Aku terhenyak dan termenung. Bukan lantaran tidak punya jawaban melainkan karena malu sebab pekerjaan orang tuaku sangat-sangat-sangat tidak membanggakan. Ibuku hanyalah penjual canang dan bapakku, jika menjadi bandar judi bola adil bisa dikatakan pekerjaan, maka itulah pekerjaannya.
“Judi?” Miss Komang memandangku dengan pandangan tidak percaya, seolah-olah melihat sapi beranak babi.
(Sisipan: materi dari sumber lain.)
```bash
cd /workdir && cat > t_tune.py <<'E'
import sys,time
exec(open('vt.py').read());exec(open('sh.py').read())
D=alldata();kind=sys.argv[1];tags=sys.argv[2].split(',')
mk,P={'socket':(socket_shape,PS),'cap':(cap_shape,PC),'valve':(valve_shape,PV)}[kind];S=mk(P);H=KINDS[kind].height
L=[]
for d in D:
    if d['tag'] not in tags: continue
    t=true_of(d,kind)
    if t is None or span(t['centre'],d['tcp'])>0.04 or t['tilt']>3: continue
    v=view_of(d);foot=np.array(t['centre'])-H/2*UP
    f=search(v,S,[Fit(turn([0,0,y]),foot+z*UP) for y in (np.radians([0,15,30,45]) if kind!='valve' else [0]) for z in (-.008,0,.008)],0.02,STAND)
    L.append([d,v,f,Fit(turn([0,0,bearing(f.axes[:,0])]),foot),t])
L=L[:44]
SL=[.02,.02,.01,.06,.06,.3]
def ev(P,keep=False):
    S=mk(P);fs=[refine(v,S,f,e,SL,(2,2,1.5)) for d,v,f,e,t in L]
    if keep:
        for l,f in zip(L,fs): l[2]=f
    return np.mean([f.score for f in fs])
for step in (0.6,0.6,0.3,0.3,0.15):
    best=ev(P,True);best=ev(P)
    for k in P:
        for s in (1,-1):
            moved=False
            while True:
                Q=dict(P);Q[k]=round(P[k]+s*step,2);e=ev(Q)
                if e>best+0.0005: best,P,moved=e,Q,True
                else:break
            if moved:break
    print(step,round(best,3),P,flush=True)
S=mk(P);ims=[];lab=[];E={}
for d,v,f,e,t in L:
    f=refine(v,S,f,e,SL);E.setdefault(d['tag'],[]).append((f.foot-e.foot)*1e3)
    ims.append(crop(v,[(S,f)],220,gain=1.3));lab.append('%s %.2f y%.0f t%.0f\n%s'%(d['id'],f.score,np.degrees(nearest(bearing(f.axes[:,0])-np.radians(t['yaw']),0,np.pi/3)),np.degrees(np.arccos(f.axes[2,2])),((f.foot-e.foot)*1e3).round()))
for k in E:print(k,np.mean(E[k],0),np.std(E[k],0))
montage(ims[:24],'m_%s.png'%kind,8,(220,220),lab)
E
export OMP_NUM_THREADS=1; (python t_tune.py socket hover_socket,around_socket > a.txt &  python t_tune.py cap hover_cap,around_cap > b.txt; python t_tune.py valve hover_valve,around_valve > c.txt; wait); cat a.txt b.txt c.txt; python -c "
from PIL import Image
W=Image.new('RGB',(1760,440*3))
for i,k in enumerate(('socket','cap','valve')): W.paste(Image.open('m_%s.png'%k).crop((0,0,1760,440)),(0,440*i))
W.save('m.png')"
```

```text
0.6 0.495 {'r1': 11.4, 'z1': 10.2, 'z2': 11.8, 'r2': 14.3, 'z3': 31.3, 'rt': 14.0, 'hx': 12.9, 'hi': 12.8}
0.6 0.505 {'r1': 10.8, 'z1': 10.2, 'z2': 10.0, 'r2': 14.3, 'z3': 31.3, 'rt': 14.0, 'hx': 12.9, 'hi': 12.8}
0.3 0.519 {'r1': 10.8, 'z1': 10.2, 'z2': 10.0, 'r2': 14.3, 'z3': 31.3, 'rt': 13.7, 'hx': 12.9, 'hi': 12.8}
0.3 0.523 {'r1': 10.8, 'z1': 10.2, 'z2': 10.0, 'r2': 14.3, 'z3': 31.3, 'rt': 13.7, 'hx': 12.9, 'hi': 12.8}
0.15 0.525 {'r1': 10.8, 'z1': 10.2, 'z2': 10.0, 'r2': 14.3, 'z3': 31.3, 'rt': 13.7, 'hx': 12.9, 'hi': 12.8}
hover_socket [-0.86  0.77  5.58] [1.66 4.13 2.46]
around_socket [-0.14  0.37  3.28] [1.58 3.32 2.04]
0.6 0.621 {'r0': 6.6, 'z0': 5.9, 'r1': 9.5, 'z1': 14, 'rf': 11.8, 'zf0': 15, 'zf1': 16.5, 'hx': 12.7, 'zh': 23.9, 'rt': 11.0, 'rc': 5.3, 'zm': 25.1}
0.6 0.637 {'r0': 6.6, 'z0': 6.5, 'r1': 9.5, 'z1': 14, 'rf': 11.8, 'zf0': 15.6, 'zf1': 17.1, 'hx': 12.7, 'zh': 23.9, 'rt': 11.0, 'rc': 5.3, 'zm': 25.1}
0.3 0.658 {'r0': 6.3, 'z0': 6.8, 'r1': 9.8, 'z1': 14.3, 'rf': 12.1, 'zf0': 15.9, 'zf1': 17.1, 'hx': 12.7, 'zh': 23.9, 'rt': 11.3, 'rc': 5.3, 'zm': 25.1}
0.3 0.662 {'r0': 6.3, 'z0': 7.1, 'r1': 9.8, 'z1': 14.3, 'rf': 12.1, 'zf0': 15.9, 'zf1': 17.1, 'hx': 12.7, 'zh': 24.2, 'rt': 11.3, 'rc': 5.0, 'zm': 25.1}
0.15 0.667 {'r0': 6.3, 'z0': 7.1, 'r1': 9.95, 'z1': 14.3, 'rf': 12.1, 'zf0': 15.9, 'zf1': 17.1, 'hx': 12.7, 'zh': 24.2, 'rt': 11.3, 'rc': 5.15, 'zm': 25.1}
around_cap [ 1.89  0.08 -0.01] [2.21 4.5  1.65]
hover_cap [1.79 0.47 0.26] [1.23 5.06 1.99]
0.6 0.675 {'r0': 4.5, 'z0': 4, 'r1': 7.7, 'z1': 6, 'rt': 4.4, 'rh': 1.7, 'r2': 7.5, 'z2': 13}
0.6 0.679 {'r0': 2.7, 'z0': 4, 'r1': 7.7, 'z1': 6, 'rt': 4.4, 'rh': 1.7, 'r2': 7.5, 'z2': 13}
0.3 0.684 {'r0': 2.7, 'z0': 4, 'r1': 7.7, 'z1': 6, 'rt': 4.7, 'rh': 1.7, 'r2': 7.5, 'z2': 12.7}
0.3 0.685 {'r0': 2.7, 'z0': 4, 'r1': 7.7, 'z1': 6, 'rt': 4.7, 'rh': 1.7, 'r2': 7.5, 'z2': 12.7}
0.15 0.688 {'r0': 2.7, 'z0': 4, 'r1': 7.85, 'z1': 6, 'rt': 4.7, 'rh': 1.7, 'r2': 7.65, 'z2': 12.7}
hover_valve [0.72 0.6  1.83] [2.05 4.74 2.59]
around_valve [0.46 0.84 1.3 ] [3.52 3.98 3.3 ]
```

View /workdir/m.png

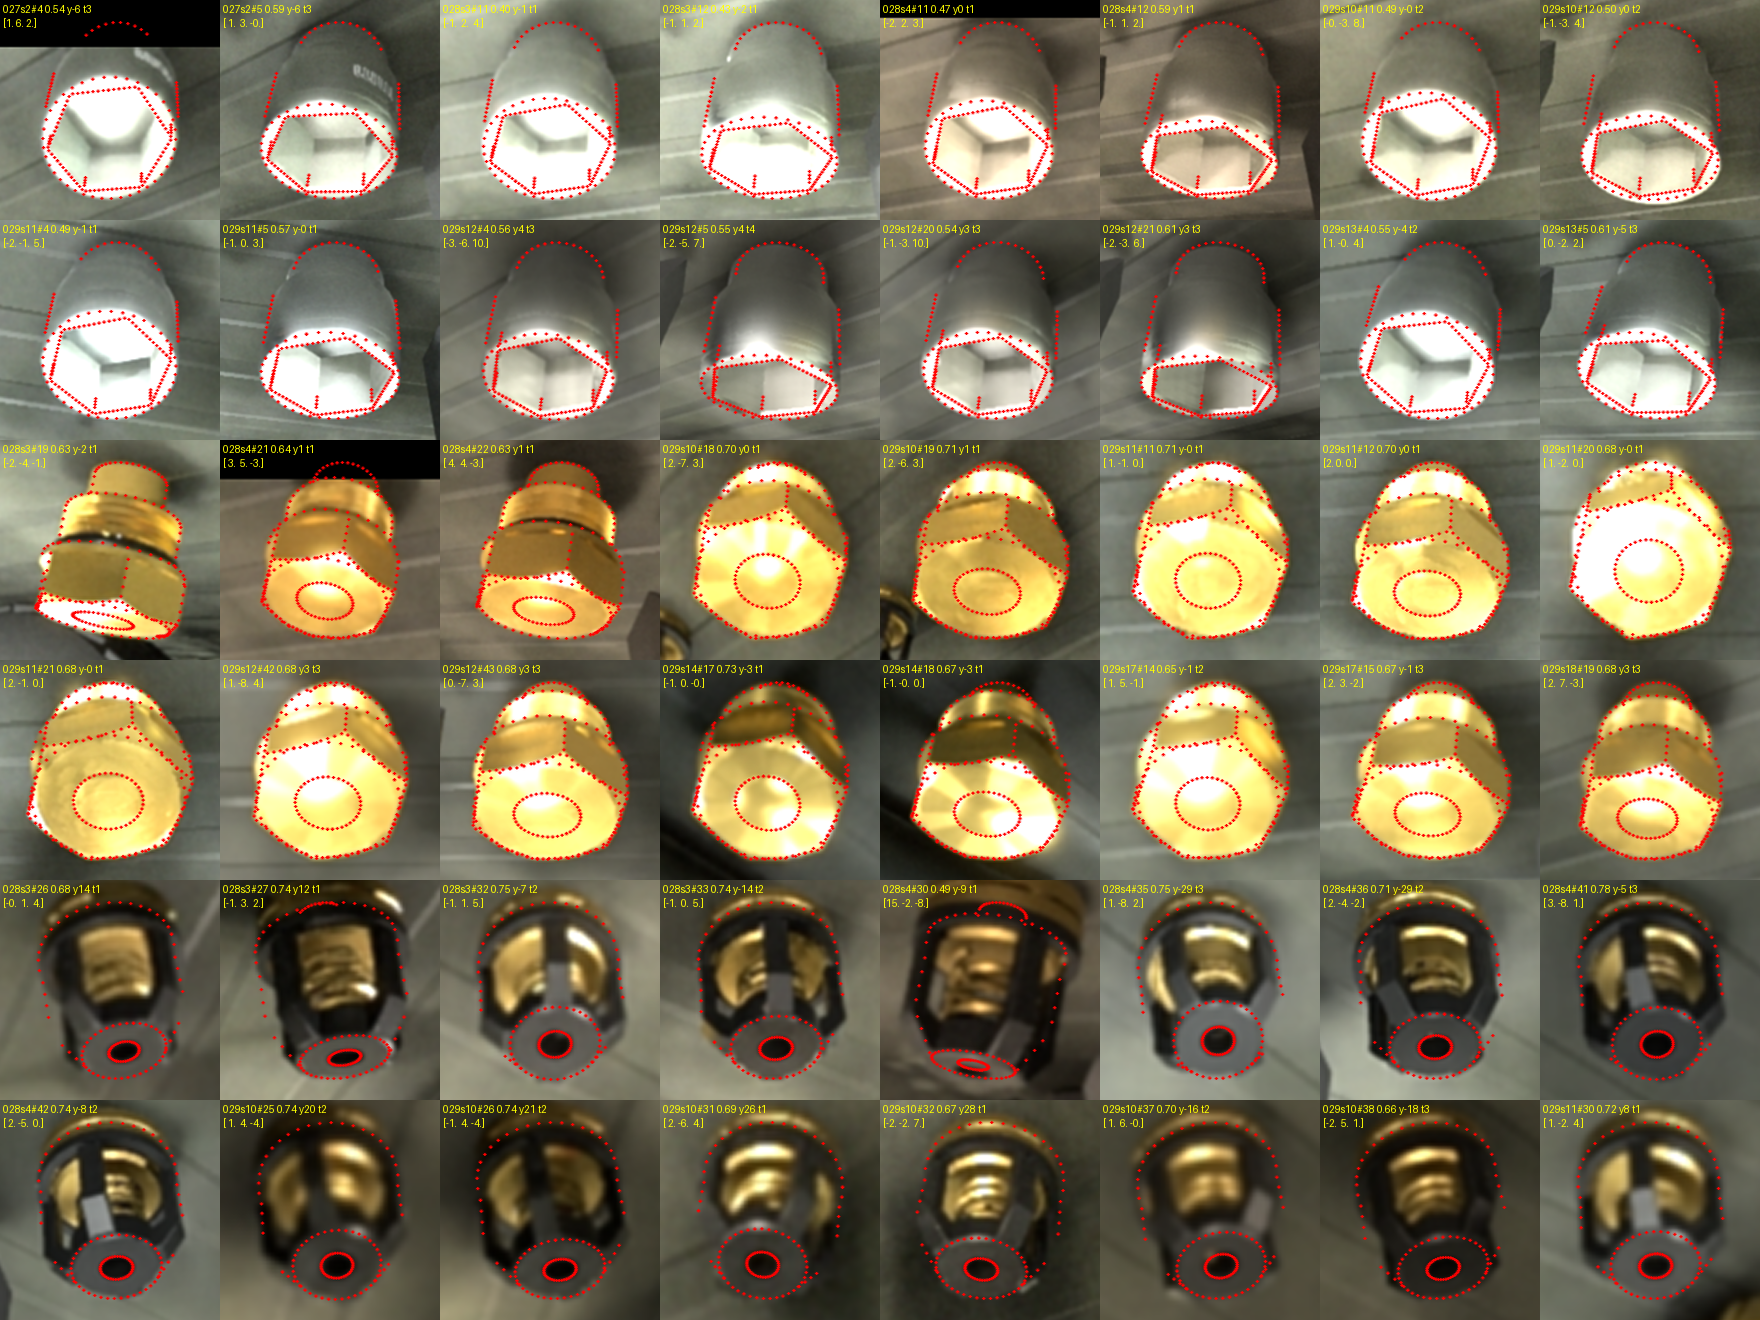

“Hebat juga ya, bisa menghidupi keluarga dan menyekolahkan anak, hanya dari hasil judi. Padahal kata orang-orang uang hasil judi pasti telah ngawag. Seperti kata pepatah uang setan dimakan hantu, aluh alih elah ilang. Spekulatif, benar-benar spekulatif…”
Aku tercenung dan tak lagi memperhatikan apa yang dikatakan Miss Komang di depanku. Pertanyaan tentang pekerjaan orang tua menjadi semacam trauma bagiku, mengguncang pikiran, dan sangat sentimental. Pertanyaan itu ibarat air dan aku adalah kabel yang terkelupas. Sontak berhamburan keluar semua emosi dalam diriku. Malu, sedih, kecewa, takut, putus asa, semua yang kurasakan pada masa-masa suram itu terkenang lagi.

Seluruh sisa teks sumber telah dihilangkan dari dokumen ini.